Smart Drugs/Brain Pills/Turbo Neuro

adruu

This Is It
I'm guessing there isn't one person on here that wouldn't try these out...

http://www.latimes.com/features/health/la-he-smartdrugs20dec20,0,5957156.story?coll=la-home-health

Sharper minds
By Melissa Healy

It would be hard to imagine improving on the intelligence of computer engineer Bjoern Stenger, a doctoral candidate at Cambridge University. Yet for several hours, a pill seemed to make him even brainier.

Participating in a research project, Stenger downed a green gelatin cap containing a drug called modafinil. Within an hour, his attention sharpened. So did his memory. He aced a series of mental-agility tests. If his brainpower would normally rate a 10, the drug raised it to 15, he said.

"I was quite focused," said Stenger. "It was also kind of fun."

The age of smart drugs is dawning. Modafinil is just one in an array of brain-boosting medications — some already on pharmacy shelves and others in development — that promise an era of sharper thinking through chemistry.

These drugs may change the way we think. And by doing so, they may change who we are.

Long-haul truckers and Air Force pilots have long popped amphetamines to ward off drowsiness. Generations of college students have swallowed over-the-counter caffeine tablets to get through all-nighters. But such stimulants provide only a temporary edge, and their effect is broad and blunt — they boost the brain by juicing the entire nervous system.

The new mind-enhancing drugs, in contrast, hold the potential for more powerful, more targeted and more lasting improvements in mental acuity. Some of the most promising have reached the stage of testing in human subjects and could become available in the next decade, brain scientists say.

"It's not a question of 'if' anymore. It's just a matter of time," said geneticist Tim Tully, a researcher at Cold Spring Harbor Laboratory on Long Island, N.Y., and developer of a compound called HT-0712, which has shown promise as a memory enhancer. The drug soon will be tested in human subjects.
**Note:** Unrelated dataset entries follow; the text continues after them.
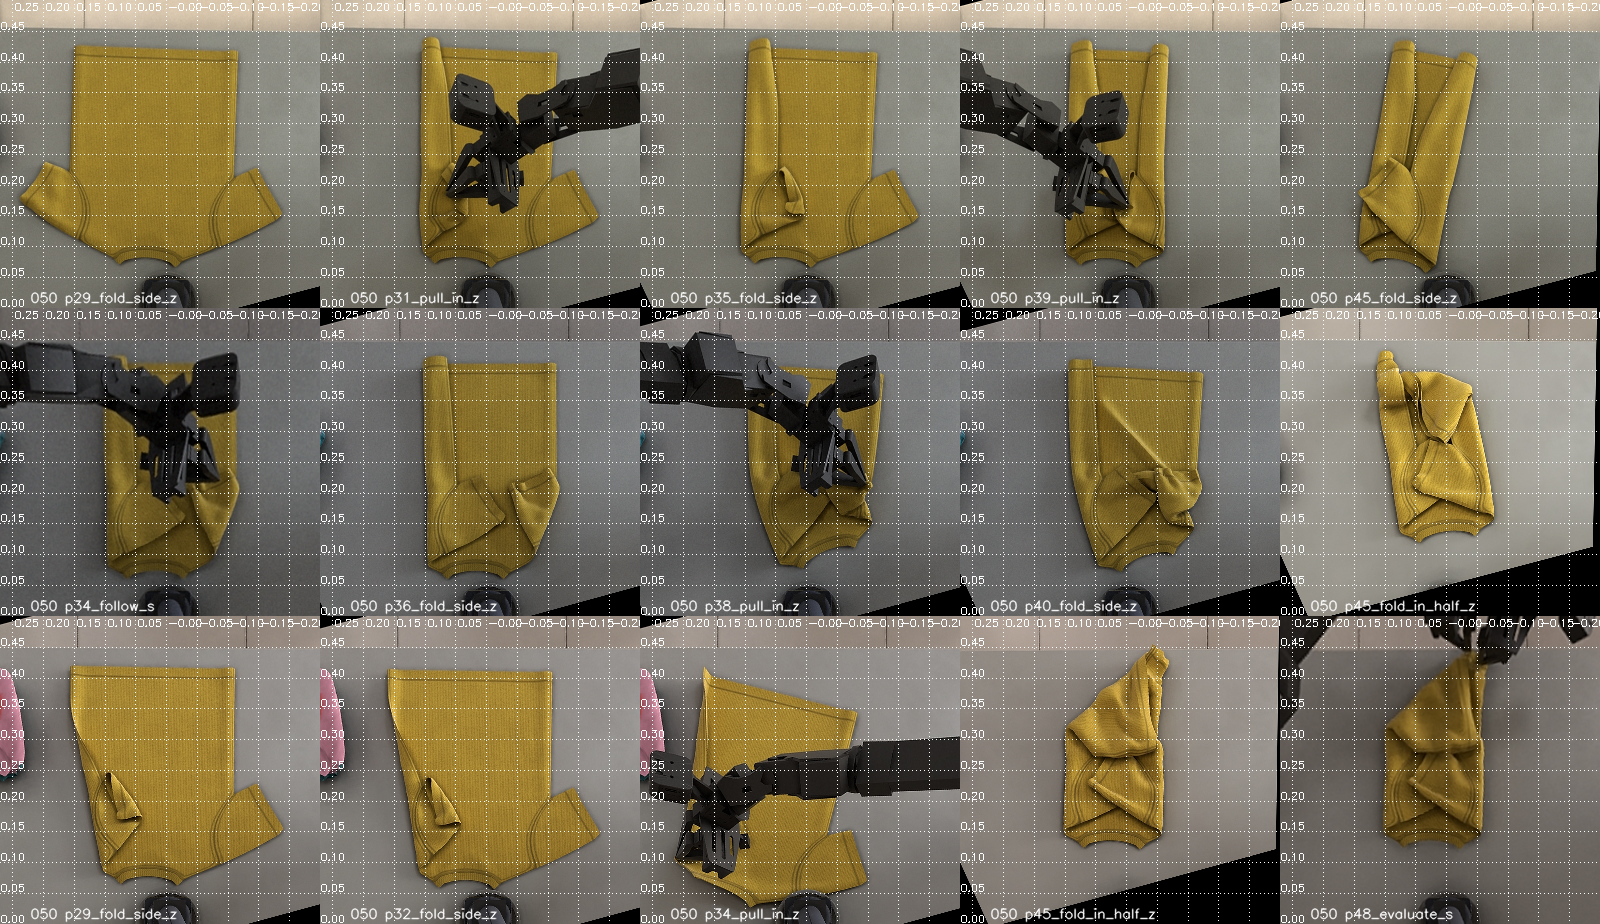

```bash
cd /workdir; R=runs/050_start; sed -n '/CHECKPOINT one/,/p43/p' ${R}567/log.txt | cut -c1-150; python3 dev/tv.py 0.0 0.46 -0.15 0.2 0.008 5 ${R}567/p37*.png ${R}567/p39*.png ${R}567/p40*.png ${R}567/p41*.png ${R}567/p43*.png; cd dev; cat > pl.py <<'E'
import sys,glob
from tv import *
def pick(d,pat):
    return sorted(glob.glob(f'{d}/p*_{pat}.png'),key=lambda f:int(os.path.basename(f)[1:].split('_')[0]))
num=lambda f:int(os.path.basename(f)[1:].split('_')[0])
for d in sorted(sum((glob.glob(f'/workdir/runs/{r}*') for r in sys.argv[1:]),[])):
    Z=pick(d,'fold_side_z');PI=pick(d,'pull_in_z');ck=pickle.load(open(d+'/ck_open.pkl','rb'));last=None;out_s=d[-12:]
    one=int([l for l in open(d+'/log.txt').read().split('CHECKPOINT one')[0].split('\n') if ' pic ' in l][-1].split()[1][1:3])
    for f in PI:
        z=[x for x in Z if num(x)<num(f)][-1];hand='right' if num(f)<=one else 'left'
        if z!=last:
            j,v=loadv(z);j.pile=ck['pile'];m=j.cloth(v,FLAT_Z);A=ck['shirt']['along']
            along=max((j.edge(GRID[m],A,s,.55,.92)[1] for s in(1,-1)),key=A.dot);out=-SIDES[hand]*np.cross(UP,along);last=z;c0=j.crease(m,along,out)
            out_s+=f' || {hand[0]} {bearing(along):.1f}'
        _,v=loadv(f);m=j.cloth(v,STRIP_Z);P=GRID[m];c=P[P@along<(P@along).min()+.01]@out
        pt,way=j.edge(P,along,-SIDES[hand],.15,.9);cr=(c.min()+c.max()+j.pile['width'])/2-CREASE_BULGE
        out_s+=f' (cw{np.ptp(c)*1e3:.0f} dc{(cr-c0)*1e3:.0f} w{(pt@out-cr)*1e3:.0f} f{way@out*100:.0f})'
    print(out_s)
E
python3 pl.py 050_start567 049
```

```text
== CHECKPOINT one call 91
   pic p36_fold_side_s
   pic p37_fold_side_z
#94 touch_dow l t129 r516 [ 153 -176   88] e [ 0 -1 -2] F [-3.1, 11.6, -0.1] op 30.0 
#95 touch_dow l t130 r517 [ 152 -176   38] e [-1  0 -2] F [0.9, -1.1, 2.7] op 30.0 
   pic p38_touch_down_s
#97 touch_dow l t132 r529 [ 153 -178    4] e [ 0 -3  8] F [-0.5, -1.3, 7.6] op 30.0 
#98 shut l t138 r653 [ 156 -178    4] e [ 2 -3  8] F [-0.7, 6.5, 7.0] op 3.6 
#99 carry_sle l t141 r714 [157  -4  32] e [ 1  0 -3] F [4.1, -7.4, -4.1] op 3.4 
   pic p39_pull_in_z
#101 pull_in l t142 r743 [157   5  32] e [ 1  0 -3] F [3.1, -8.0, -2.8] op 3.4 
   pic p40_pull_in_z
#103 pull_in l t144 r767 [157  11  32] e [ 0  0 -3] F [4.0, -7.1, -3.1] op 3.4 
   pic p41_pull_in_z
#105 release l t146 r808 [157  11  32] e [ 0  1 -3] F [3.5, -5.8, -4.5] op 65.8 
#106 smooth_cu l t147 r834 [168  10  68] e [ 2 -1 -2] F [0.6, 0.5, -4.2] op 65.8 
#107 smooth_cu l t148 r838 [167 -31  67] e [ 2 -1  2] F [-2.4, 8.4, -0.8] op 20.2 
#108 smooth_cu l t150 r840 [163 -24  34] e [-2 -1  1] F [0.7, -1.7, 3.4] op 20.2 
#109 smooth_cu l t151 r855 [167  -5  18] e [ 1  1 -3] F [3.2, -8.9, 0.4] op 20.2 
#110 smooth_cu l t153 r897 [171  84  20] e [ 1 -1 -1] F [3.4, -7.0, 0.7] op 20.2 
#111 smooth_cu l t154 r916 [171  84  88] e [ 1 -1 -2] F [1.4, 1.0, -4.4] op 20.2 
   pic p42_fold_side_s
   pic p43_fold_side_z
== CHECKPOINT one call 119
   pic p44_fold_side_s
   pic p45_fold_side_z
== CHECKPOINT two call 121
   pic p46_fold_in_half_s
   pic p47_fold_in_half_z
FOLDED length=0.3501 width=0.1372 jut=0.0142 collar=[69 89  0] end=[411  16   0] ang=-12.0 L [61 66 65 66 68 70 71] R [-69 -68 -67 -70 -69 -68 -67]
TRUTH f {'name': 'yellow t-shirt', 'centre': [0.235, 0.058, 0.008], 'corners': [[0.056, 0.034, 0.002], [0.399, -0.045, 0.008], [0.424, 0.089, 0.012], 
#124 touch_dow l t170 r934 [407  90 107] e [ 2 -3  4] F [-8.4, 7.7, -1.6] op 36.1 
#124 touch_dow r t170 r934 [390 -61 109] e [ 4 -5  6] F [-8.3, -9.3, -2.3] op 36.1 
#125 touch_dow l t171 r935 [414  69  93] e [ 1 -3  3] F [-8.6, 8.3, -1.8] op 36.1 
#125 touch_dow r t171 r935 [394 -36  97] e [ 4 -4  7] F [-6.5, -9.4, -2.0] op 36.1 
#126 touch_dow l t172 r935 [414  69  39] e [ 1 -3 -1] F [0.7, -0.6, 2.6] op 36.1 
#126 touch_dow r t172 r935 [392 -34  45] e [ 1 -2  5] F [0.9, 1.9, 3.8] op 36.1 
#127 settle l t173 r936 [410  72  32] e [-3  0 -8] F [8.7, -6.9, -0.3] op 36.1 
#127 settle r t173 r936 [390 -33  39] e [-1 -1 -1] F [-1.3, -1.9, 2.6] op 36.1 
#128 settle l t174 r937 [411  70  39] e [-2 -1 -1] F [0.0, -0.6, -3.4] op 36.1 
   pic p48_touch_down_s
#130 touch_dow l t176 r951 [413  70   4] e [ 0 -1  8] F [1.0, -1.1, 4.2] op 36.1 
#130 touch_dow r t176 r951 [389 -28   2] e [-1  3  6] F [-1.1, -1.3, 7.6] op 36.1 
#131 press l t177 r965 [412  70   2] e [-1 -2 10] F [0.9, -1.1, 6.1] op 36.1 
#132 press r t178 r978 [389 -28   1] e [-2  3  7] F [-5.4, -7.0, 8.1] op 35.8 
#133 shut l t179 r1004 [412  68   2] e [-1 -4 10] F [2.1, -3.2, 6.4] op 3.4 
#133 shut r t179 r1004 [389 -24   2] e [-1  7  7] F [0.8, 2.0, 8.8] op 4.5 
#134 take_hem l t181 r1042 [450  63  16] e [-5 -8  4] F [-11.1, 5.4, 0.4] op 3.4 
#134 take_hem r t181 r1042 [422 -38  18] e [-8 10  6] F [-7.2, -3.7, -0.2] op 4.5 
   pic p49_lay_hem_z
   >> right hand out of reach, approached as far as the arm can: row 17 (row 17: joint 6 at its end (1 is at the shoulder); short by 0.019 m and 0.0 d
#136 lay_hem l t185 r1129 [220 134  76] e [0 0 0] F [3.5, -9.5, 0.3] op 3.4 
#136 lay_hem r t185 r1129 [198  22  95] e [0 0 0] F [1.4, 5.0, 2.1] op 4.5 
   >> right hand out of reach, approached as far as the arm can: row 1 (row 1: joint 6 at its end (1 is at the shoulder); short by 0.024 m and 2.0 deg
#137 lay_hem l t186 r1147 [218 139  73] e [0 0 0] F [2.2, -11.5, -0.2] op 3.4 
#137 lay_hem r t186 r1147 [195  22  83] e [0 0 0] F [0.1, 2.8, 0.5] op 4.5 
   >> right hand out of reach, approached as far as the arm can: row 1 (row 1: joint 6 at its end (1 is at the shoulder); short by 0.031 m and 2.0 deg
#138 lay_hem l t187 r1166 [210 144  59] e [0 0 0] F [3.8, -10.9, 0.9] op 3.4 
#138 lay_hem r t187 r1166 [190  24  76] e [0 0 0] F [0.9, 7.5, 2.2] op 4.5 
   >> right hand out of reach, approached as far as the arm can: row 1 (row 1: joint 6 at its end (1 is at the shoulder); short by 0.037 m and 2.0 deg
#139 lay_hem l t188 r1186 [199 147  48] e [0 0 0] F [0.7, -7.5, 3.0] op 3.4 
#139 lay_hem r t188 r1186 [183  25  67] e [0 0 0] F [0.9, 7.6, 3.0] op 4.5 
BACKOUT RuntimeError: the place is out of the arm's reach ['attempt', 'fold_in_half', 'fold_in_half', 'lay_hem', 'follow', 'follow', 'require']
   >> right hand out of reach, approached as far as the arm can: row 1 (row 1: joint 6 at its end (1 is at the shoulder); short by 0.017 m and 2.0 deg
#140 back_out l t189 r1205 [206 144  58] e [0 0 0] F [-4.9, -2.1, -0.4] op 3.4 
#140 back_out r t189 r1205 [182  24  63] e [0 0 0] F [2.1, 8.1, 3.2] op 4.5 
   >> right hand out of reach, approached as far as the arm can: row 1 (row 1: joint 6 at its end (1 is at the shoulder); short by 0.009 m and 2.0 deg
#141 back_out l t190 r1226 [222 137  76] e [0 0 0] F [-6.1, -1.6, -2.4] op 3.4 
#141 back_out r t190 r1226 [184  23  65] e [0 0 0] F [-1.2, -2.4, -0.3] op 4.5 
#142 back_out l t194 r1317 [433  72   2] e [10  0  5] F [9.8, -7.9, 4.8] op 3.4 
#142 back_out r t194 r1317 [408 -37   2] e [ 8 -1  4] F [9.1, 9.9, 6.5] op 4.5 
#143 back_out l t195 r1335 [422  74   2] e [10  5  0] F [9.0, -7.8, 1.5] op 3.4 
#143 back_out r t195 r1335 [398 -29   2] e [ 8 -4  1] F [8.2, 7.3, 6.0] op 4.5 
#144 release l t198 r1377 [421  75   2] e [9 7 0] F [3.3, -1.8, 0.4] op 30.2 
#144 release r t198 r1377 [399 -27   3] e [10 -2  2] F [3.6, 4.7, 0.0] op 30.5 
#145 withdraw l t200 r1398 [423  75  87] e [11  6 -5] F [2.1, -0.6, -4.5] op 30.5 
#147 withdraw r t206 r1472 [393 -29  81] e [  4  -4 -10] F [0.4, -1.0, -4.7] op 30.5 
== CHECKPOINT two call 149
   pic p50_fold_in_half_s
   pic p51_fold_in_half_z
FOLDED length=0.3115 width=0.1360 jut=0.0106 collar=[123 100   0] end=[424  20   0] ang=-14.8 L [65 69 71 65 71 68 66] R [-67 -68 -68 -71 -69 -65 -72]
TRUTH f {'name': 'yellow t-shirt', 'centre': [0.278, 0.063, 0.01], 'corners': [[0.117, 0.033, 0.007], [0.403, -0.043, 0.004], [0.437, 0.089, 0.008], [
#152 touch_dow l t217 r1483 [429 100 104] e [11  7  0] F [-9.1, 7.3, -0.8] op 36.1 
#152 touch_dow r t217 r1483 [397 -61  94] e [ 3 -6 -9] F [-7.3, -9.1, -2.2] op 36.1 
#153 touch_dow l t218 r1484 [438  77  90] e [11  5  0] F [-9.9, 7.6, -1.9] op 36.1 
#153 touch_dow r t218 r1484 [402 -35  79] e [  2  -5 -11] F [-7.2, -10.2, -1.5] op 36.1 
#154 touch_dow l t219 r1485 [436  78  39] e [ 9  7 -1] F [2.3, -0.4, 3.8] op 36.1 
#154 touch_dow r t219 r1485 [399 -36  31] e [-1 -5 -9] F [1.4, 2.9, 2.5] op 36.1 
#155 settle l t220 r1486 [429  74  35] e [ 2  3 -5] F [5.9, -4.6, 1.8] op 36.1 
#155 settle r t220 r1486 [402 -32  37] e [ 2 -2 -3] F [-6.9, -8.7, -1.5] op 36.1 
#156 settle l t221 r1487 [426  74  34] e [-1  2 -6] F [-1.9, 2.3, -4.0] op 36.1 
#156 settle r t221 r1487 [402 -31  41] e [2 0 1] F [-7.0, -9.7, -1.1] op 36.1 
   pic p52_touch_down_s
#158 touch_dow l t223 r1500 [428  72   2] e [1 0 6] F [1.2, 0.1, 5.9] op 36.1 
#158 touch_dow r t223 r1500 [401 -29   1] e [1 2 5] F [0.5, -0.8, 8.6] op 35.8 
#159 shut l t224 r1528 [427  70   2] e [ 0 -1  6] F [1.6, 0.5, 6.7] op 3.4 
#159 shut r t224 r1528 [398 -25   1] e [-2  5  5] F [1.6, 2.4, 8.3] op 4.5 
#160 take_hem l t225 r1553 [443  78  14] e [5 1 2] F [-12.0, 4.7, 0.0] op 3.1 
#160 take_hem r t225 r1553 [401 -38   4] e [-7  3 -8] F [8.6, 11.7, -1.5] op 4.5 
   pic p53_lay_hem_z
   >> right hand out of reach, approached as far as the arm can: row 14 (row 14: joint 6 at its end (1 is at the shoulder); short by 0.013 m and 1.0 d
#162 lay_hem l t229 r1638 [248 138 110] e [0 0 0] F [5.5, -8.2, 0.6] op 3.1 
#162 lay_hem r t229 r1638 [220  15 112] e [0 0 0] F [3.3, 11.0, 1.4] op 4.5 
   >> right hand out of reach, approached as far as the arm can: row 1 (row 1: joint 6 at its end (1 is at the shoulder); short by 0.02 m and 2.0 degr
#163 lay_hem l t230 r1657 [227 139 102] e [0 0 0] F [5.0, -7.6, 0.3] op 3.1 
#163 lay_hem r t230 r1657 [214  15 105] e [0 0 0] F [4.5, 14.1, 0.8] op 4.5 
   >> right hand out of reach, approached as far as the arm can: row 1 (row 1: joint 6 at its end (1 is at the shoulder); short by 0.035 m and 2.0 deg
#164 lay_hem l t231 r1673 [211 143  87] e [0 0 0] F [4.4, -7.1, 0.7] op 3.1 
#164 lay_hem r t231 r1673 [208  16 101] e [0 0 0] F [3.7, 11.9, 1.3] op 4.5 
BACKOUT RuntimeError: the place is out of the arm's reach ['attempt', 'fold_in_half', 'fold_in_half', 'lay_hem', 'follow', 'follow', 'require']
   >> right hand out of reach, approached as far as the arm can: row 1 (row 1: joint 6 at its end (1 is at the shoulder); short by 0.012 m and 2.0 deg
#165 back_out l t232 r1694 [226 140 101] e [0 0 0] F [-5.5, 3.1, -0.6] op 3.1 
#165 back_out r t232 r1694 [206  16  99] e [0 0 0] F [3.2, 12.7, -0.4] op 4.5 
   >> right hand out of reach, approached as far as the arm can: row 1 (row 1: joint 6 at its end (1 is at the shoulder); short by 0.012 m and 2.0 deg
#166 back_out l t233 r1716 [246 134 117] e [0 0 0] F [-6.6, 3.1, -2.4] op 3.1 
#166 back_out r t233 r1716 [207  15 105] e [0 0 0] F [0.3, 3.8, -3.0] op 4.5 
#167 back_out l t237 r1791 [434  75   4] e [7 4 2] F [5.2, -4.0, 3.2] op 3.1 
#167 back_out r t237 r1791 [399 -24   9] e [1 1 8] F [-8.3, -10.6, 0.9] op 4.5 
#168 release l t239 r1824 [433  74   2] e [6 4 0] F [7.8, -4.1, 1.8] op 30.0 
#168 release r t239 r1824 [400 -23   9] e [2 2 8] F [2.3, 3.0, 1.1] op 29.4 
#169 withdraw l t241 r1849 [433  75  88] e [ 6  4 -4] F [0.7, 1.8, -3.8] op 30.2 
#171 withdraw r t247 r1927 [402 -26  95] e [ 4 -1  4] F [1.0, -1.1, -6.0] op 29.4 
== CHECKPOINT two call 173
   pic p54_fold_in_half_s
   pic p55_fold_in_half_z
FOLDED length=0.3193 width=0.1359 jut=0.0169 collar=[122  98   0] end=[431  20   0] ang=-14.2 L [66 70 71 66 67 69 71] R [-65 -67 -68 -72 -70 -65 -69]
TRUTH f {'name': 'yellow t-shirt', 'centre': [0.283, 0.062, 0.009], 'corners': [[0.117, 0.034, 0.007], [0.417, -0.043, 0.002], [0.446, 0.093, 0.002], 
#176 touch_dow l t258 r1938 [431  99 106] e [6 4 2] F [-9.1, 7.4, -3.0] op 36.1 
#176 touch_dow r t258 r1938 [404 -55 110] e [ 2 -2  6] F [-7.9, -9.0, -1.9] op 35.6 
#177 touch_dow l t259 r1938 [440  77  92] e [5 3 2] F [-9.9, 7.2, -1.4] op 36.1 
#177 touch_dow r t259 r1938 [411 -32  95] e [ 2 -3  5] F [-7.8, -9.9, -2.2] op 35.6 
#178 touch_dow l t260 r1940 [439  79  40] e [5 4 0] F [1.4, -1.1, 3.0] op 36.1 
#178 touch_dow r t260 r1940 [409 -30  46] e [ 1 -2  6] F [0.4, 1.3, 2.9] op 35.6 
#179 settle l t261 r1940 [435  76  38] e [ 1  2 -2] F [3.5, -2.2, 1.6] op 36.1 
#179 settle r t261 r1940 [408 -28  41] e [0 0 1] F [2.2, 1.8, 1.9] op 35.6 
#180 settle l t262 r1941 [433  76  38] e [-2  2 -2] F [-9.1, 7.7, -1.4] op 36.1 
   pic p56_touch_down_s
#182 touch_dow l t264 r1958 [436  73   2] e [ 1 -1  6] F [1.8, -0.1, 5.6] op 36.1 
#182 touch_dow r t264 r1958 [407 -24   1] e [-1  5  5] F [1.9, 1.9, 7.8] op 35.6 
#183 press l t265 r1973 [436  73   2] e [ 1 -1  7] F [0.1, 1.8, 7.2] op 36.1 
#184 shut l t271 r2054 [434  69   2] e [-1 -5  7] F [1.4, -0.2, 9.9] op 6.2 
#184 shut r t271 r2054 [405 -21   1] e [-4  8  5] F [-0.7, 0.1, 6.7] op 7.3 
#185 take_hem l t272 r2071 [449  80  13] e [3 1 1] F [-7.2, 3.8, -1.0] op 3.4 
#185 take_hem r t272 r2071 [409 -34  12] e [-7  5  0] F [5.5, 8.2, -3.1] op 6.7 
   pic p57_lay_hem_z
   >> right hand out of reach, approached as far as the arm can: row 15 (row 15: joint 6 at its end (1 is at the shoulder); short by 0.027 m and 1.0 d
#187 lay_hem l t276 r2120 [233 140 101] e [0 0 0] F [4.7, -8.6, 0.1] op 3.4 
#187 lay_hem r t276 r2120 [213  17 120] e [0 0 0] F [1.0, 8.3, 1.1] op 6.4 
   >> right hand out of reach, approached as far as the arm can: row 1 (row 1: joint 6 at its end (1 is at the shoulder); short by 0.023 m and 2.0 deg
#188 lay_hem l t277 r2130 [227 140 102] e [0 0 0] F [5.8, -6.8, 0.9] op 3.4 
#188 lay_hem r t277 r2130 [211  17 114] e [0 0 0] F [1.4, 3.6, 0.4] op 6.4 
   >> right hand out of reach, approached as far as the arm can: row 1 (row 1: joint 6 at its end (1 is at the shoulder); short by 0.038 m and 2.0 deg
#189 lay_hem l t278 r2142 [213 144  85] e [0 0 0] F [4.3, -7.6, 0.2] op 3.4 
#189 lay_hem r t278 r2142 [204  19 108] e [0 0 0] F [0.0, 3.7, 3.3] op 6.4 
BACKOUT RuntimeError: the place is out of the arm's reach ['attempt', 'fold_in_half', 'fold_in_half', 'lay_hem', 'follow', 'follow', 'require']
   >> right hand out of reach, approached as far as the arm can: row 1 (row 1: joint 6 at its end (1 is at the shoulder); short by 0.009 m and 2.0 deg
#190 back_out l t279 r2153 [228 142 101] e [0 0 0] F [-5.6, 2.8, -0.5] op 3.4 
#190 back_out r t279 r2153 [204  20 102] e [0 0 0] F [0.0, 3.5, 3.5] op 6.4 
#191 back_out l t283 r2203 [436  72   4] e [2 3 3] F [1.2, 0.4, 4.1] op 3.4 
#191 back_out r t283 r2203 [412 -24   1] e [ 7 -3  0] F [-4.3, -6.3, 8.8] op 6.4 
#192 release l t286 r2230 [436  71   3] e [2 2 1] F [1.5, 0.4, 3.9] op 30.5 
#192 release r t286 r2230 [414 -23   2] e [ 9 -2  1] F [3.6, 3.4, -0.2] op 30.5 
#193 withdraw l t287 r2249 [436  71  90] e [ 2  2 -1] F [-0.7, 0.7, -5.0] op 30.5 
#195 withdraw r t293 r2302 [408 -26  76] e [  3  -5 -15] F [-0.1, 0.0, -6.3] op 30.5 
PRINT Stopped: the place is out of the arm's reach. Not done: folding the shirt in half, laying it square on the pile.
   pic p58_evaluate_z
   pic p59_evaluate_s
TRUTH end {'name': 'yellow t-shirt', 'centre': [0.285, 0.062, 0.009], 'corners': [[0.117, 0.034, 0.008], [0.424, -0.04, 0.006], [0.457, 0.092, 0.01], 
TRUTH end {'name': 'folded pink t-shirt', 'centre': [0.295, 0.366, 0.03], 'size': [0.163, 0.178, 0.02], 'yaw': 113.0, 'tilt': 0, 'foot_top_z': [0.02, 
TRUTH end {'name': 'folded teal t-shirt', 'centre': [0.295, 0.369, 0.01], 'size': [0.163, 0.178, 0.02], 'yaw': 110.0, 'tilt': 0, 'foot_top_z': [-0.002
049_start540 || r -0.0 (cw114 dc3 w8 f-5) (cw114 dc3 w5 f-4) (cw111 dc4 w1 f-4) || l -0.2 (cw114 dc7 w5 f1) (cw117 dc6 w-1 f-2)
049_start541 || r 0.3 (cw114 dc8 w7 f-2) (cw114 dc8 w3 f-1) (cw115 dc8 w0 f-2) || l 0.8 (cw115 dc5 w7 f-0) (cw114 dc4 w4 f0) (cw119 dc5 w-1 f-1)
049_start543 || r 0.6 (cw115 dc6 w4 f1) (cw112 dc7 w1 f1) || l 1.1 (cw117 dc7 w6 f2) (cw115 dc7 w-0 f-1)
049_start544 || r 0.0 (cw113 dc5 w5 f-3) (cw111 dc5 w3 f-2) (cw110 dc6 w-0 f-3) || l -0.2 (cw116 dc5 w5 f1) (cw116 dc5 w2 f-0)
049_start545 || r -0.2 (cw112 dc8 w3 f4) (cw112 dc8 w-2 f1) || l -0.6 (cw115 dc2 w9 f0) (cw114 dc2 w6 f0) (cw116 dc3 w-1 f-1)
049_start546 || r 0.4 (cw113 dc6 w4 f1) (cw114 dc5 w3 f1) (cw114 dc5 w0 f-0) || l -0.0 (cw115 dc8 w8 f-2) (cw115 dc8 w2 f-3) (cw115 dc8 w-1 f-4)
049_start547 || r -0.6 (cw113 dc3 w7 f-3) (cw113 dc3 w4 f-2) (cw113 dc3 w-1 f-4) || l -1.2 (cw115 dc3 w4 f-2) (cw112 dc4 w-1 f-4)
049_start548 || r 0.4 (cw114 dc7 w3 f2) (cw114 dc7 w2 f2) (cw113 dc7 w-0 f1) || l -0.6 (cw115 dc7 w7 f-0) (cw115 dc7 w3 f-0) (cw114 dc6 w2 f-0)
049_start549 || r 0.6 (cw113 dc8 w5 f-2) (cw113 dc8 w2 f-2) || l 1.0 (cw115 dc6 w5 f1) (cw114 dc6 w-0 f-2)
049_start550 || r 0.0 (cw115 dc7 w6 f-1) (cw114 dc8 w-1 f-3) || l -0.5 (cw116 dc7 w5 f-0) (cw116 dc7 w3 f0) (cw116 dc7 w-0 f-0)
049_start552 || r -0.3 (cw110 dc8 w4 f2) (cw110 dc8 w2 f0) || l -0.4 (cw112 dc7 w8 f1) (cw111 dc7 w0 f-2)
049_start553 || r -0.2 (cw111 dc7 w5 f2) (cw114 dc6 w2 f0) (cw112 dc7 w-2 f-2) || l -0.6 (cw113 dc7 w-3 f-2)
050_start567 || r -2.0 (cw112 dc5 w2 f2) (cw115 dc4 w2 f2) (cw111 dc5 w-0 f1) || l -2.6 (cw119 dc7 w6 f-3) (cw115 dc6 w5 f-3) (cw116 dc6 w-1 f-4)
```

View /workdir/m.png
The new brain boosters stem in part from research to develop treatments for Alzheimer's disease, spinal cord injuries, schizophrenia and other conditions. But they also reflect rapid advances in understanding the processes of learning and memory in healthy people.
 

luka

Well-known member
yeah they sound well good! i'm going to get a job in a lab so i can liberate some supplies.
 

sufi

lala
i worry bout being too smart already
that's why i keep on with the ganj - keep meself dim like :D
 

sufi

lala
ganja scientist

ganja%20scientist.gif
 

Ness Rowlah

Norwegian Wood
big piece on Modafinil (wikipedia) and CX717 (mindpixel) in The New Scientist's new number.

Modafinil sounds amazing - no link to the New Scientist article (not available online) - but
Mindhacks has some more on the drug with some links
If that sounds unlikely, think about what is already here. Modafinil has made it possible to have 48 hours of continuous wakefulness with few, if any, ill effects. New classes of sleeping pills are on the horizon that promise to deliver sleep that is deeper and more refreshing than the real thing.

What seems great about Modafinil is that it does not normally hinder sleep; you can still go to sleep when you want to (unlike caffeine).
 
Last edited:

adruu

This Is It
just read the preview at new scientitst...now where can i get my hands on some!?!

wasnt there an interview with colin powell where he said "a lot" of people in washington were using this super speed?
 

Ness Rowlah

Norwegian Wood
don't know about powell - but it seems like DARPA/US Army (and I guess the Russians have to be into this as well) is well clued up -

from the Daily Utah (via the BrainEthics blog)

"Neuroscience is the fastest growing area of science, and it is more sensitive than nuclear physics and microbiology," he said.

One of the leaders in neuroscience development is the corporation DARPA, which is currently in the process of developing a "head web," a helmet that conducts non-invasive brain monitoring that could be used to measure brain waves while soldiers are in combat.

Moreno said the government is also working on developing a "war fighter"-a human manipulated by drugs to be a more efficient soldier. The "war fighter" would require less sleep, less protein and could heal itself with the aid of drugs and technology. The war fighters would eventually be replaced by robots, which would be controlled by human soldiers in a bunker somewhere out of harm's way.